Вера вспомнила день, когда мама впервые узнала о том, что у отца есть любовница. Взгляд старой Зои – недобрый, кусачий, как она смотрела вслед удаляющейся Марье, как раздраженно махнула рукой и заковыляла прочь – бубня себе что-то неразборчивое под нос. Глухой стук проснувшегося Марьиного сердца, свои тяжелые слезы – мамочка, мамочка. В ту ночь, прислушиваясь к слабому ее дыханию, Вера страстно пожелала старой Зое смерти – чтобы она ушла, раз и навсегда, и никогда никому не делала больше зла. Смерть словно услышала мольбу Веры и скоро забрала Зою, сначала вдоволь поглумившись над ней. Нашли старуху на третий день, она лежала на стеклянной веранде своего дома, под сушащимися ломтями сыровяленой бастурмы, видно, бежала к окну, чтобы звать на помощь, но не добежала, ее догнали, ударили чем-то тяжелым в затылок, она рухнула, но не умерла, пролежала какое-то время, пока воры шуровали по дому в поисках золота и денег, а потом, когда они ушли, ползла к окну, тяжело ползла, оставляя за собой широкий кровавый след, но так и не доползла – задохнулась в собственной рвоте.

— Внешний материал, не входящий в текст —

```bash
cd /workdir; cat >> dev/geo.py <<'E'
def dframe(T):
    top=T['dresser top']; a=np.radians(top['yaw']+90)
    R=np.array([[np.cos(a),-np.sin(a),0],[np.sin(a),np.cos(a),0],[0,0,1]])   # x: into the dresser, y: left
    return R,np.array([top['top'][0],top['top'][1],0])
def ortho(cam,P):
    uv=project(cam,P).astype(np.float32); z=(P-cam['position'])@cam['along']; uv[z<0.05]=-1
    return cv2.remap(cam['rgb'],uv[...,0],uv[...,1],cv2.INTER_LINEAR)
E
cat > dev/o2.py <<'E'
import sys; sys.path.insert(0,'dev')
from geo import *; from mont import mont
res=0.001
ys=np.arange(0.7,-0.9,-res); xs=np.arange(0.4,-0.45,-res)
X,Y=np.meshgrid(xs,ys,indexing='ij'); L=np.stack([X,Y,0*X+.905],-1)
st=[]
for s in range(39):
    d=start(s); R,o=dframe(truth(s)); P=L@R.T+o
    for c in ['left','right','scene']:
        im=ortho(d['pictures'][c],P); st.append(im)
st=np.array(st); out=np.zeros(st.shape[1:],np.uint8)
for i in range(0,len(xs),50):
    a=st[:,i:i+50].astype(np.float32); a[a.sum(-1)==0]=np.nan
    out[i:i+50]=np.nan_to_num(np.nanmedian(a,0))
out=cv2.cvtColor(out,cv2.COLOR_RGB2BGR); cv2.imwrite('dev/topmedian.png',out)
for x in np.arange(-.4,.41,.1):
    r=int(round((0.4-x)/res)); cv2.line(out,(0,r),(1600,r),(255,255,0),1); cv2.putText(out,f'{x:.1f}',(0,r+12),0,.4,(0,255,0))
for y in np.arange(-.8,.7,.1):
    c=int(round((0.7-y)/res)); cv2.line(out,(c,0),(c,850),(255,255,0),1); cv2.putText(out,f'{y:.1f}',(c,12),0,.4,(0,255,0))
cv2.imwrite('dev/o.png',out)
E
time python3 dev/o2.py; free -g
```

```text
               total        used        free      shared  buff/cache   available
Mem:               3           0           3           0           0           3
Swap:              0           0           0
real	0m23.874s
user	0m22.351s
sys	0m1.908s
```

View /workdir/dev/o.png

Когда ее нашли, она лежала, раскинув руки, с запекшейся коркой блевотины на бледном лице.

Вера никогда не вспоминала своей горячей ночной мольбы – туда, вверх, в небеса – с просьбой о смерти старой Зое, но сейчас внезапно вспомнила и содрогнулась – вдруг это она накликала ей такую ужасную гибель. Подумала – и сразу отмела эту мысль, не время для глупого самокопания, главное, доехать без приключений, главное, доехать.

Марья зашевелилась во сне, вздохнула. Вера поправила на ее коленях жакет, легко, чтобы не разбудить, поцеловала в висок. Марья открыла на секунду глаза, улыбнулась, положила голову на плечо дочери, снова провалилась в сон.

Автобус, вильнув боком, выехал на шоссе. Пассажиры зашуршали бумажными свертками, развернули припасы. Салон мигом наполнился запахом отварных яиц, копченой колбасы, сыра и пирожков с картошкой. Веру мигом замутило. Она вспомнила о бутерброде с сыром, но есть не хотелось – совсем. Осторожно, чтобы не потревожить сон Марьи, она вытащила из сумки термос с водой, сделала большой глоток. Задышала глубоко, выдыхая открытым ртом. Тошнота отступила.

Сидящий слева по проходу старик протянул ей сырную лепешку – ешь, дочка.

– Спасибо большое, – улыбнулась Вера, – я не голодна.

– Возьми, милая, не обижай нас отказом. Это моя Зейнаб пекла. Попробуй.

Зейнаб склонила сухонькую головку к плечу, сложила руки на груди – сама пекла, сама! Вере неудобно было расстраивать стариков отказом, она взяла лепешку, отломила кусочек. Тесто было пресное, совсем чуть – солоноватое и немного отдавало козьим сыром.